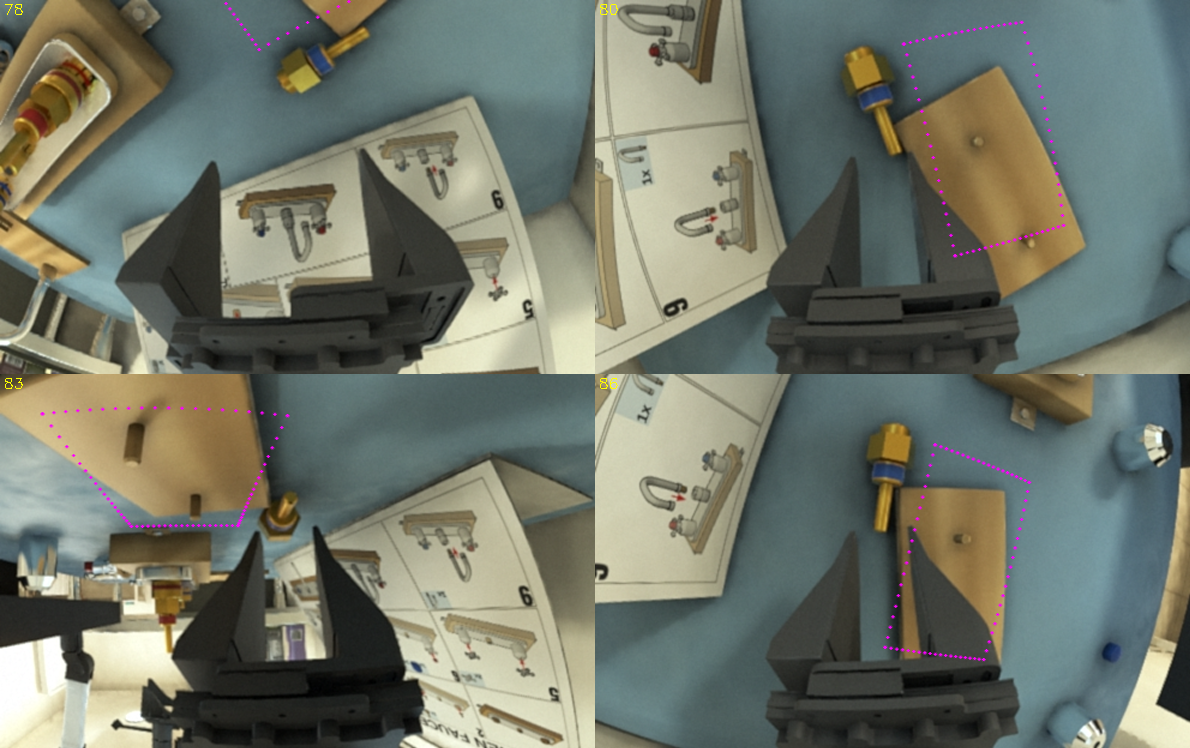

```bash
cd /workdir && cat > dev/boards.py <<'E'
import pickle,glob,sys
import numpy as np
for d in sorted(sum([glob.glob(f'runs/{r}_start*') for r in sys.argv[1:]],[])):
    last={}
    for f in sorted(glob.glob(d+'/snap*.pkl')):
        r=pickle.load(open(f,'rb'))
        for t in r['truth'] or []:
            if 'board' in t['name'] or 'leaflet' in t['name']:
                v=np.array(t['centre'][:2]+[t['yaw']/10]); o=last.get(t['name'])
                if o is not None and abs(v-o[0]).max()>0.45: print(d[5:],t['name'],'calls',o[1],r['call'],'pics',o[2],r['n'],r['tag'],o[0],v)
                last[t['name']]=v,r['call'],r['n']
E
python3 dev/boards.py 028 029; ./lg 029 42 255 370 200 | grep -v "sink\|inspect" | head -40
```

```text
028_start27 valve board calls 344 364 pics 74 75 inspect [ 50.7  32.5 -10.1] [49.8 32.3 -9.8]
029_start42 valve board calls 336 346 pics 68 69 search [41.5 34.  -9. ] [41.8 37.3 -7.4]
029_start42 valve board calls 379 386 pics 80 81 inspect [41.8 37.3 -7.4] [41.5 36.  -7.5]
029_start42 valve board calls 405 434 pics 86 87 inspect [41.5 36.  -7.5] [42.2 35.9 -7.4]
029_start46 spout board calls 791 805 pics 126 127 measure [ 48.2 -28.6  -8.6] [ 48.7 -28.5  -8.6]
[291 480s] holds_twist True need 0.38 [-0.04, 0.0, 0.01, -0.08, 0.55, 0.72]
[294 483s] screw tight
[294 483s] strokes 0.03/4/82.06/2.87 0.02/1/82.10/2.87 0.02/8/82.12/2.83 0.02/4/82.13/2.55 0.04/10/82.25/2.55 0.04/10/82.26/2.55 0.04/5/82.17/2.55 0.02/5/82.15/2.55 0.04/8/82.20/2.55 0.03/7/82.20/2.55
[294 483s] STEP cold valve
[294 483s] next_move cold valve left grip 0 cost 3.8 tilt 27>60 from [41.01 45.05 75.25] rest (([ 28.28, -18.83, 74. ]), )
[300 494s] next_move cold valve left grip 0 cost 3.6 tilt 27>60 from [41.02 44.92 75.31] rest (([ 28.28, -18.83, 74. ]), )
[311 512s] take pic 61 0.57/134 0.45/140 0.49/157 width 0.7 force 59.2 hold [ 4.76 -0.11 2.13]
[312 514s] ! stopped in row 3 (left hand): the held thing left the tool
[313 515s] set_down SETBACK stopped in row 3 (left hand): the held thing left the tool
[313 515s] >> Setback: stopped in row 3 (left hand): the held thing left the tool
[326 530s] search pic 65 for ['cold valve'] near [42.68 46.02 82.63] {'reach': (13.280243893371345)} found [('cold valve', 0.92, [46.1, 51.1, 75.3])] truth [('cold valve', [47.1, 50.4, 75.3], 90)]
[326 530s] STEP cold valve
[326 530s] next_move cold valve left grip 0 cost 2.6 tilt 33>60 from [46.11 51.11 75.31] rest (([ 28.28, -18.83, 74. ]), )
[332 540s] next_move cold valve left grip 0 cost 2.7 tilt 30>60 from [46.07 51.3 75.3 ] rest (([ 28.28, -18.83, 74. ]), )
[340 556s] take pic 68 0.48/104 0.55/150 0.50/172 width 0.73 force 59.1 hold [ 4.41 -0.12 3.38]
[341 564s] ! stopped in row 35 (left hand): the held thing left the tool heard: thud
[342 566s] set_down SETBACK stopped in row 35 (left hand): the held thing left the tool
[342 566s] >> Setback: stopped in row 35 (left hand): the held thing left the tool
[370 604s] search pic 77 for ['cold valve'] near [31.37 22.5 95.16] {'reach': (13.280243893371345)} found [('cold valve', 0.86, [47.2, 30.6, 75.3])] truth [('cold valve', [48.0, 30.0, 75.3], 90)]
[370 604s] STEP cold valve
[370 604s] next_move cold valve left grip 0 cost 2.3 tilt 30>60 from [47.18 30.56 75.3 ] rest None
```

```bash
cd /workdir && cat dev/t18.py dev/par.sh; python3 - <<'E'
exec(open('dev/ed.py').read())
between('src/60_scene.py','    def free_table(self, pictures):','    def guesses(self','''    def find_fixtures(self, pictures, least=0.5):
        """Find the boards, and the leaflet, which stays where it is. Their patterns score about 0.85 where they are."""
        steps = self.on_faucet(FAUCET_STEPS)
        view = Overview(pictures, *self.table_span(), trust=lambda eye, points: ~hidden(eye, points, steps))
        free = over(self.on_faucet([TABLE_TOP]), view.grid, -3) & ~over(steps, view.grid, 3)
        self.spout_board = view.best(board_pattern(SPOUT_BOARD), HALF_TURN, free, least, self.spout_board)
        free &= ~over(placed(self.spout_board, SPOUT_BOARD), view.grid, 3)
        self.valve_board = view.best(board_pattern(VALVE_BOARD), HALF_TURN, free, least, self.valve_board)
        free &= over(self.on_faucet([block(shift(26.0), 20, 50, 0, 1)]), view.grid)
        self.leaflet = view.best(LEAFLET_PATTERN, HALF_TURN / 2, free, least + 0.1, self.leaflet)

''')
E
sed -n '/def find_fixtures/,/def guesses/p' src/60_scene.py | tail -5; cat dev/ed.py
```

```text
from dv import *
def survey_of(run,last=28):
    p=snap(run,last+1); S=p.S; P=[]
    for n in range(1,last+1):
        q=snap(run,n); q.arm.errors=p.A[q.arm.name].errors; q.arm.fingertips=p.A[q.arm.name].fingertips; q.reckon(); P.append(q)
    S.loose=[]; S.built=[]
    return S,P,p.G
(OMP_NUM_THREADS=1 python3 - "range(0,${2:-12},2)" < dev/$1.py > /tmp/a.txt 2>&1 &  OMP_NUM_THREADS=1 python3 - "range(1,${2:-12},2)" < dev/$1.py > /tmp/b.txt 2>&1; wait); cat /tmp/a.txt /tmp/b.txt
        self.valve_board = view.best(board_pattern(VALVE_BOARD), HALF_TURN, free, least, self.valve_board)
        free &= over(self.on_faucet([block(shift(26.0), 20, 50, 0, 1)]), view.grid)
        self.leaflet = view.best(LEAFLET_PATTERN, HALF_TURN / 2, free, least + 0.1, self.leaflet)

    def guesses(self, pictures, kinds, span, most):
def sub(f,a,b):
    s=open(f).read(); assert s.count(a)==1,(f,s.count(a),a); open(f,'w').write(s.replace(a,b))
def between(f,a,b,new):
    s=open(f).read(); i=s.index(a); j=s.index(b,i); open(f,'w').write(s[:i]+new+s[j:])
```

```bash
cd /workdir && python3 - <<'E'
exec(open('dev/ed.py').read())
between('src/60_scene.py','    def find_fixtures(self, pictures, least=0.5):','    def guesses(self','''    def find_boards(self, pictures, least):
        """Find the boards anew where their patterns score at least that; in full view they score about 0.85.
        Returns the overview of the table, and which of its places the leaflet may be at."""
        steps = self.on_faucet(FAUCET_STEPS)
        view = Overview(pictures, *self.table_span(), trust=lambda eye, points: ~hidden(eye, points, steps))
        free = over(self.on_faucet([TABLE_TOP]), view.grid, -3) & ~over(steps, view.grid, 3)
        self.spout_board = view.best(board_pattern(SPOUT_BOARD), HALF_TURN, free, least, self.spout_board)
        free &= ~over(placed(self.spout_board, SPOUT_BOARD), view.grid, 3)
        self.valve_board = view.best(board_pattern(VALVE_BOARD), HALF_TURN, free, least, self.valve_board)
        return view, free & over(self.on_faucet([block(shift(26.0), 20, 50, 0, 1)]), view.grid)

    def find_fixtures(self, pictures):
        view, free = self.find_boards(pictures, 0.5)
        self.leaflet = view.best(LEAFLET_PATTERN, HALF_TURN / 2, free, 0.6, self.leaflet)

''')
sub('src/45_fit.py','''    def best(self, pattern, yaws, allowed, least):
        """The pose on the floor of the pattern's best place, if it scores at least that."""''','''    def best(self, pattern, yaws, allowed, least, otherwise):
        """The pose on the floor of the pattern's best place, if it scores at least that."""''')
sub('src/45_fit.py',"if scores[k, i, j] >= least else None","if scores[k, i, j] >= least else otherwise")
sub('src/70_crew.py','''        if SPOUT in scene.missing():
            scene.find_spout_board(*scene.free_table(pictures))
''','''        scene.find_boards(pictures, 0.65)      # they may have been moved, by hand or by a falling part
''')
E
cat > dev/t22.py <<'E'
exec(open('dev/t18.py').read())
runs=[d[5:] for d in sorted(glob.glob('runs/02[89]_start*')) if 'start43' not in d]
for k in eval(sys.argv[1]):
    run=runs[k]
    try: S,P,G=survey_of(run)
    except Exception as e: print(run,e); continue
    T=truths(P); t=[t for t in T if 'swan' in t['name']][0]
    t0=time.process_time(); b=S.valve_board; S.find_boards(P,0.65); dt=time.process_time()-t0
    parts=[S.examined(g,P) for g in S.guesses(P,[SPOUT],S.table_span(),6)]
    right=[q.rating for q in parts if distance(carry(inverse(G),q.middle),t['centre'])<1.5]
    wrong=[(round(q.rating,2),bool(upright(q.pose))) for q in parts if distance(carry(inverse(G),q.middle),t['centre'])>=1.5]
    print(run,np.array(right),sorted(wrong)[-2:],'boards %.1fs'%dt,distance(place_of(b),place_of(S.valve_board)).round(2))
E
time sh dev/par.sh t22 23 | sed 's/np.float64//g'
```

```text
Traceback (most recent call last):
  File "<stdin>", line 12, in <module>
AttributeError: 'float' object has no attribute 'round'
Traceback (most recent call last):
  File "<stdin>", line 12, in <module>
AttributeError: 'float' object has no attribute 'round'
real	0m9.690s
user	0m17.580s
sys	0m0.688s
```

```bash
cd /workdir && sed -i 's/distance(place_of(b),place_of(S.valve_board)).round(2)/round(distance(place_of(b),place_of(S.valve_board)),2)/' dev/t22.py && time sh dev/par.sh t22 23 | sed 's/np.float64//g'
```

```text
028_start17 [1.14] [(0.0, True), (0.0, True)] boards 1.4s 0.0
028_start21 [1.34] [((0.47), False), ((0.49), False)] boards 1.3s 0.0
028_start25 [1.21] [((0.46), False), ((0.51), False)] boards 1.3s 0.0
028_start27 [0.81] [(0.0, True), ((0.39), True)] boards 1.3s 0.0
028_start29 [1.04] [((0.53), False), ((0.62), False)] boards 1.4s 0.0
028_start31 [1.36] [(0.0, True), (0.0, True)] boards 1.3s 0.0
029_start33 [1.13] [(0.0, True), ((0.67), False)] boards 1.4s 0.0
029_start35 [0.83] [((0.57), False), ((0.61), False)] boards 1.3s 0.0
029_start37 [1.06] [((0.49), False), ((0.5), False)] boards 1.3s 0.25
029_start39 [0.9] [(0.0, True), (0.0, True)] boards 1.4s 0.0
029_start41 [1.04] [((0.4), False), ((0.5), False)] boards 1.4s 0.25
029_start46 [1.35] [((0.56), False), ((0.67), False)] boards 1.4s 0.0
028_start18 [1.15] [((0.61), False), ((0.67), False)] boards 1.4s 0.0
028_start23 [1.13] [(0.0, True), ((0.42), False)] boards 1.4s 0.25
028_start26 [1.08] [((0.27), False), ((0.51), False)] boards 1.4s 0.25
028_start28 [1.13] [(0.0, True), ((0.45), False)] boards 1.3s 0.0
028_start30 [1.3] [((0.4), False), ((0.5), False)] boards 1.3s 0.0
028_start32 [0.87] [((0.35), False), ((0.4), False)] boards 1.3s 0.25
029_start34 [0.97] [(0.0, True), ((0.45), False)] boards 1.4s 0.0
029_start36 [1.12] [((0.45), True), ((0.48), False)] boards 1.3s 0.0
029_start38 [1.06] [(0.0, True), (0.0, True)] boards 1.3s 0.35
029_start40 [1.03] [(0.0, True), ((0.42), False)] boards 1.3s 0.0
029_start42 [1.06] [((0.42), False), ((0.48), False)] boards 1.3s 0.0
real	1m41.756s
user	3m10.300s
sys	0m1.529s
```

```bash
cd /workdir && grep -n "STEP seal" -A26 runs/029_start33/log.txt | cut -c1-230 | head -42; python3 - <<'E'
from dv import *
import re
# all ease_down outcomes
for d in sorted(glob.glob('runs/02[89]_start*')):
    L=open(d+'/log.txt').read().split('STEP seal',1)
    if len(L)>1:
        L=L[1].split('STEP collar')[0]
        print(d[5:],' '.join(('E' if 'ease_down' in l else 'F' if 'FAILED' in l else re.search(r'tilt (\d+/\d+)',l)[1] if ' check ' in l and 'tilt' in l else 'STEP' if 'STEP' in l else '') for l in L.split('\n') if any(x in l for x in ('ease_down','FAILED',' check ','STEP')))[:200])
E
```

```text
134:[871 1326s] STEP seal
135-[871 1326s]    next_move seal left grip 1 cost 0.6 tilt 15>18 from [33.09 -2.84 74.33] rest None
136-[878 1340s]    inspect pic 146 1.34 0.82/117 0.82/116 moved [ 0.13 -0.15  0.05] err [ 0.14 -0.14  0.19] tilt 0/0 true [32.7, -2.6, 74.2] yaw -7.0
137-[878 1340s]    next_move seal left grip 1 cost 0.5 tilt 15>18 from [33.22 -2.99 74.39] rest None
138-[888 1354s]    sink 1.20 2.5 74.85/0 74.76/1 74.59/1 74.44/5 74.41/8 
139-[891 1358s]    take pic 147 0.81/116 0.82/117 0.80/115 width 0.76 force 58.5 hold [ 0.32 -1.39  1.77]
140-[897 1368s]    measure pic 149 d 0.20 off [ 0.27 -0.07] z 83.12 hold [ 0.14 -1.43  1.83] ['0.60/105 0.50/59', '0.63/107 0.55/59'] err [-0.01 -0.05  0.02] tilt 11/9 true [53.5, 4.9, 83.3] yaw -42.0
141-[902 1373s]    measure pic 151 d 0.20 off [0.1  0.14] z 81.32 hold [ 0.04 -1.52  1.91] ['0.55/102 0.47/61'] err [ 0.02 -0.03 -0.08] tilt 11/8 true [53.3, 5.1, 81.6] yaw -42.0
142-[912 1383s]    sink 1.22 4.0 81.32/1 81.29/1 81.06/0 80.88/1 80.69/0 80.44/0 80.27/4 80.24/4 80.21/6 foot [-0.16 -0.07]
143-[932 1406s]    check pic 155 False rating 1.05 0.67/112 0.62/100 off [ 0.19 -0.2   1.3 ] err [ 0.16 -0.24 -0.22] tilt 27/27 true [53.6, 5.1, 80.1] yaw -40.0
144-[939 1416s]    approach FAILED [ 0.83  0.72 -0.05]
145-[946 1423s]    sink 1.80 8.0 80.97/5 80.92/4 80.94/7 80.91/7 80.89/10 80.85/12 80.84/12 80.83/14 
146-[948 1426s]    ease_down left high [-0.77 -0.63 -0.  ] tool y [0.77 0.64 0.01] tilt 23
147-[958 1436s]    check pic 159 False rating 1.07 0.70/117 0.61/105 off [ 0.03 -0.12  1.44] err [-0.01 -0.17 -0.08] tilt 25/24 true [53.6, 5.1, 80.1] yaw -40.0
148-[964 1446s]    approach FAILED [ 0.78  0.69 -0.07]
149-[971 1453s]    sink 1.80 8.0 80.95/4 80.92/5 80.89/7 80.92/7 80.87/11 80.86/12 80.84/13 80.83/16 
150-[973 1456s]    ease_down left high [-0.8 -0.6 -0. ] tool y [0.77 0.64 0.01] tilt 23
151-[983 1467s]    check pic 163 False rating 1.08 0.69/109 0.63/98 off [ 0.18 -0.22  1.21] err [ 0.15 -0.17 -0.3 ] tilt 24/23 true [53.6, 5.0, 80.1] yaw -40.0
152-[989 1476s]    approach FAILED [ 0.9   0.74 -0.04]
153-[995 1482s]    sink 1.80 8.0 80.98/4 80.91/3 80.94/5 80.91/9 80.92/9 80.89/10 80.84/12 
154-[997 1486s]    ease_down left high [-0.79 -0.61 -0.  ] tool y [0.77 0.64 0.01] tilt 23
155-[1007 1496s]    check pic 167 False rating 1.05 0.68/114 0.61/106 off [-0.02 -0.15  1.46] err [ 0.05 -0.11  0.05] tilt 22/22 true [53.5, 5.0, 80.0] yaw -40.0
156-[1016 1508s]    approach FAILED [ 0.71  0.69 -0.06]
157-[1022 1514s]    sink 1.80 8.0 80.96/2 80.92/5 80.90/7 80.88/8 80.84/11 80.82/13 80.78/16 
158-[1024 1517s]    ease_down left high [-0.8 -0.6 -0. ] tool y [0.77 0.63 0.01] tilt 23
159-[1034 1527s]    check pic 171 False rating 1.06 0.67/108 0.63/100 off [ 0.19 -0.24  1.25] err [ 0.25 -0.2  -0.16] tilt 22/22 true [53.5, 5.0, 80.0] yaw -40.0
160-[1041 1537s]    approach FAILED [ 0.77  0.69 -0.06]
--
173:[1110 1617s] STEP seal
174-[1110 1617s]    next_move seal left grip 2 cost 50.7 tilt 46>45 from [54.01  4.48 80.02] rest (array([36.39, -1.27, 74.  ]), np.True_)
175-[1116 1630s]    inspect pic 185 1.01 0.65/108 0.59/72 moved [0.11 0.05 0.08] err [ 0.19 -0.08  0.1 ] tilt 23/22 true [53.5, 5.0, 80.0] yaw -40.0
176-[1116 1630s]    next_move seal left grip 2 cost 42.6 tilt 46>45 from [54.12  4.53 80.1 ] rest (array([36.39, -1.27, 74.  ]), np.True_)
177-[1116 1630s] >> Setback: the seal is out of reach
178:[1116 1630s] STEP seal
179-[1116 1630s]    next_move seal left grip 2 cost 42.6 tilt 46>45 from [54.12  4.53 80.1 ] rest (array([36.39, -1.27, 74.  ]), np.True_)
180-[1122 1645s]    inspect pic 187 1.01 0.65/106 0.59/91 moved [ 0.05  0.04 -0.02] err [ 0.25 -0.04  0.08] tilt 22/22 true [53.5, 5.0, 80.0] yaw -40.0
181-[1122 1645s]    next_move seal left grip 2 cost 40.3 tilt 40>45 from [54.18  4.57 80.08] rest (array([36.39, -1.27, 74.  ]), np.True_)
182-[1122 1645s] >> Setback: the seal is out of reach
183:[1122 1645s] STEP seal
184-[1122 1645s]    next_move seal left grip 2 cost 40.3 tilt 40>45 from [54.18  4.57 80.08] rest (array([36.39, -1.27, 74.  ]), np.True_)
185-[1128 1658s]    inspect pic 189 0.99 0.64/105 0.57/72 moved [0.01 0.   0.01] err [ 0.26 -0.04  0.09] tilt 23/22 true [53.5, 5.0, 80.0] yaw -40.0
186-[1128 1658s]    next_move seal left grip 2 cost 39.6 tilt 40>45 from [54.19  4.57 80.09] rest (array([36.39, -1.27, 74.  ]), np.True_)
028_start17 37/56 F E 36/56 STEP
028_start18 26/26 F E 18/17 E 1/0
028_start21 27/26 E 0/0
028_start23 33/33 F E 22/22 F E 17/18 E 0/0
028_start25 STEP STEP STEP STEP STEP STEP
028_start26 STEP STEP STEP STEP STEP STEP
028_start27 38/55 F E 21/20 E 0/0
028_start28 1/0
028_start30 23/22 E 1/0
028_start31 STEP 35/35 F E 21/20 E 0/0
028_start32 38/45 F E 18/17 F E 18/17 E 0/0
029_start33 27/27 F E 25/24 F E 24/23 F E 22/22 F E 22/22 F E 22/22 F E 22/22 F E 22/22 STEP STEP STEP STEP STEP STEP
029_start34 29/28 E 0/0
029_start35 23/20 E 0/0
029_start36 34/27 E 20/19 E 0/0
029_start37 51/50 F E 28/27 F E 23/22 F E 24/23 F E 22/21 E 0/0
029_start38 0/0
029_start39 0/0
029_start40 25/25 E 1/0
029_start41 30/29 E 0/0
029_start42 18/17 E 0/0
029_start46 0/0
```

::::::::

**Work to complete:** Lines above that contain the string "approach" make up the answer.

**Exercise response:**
144-[939 1416s]    approach FAILED [ 0.83  0.72 -0.05]
148-[964 1446s]    approach FAILED [ 0.78  0.69 -0.07]
152-[989 1476s]    approach FAILED [ 0.9   0.74 -0.04]
156-[1016 1508s]    approach FAILED [ 0.71  0.69 -0.06]
160-[1041 1537s]    approach FAILED [ 0.77  0.69 -0.06]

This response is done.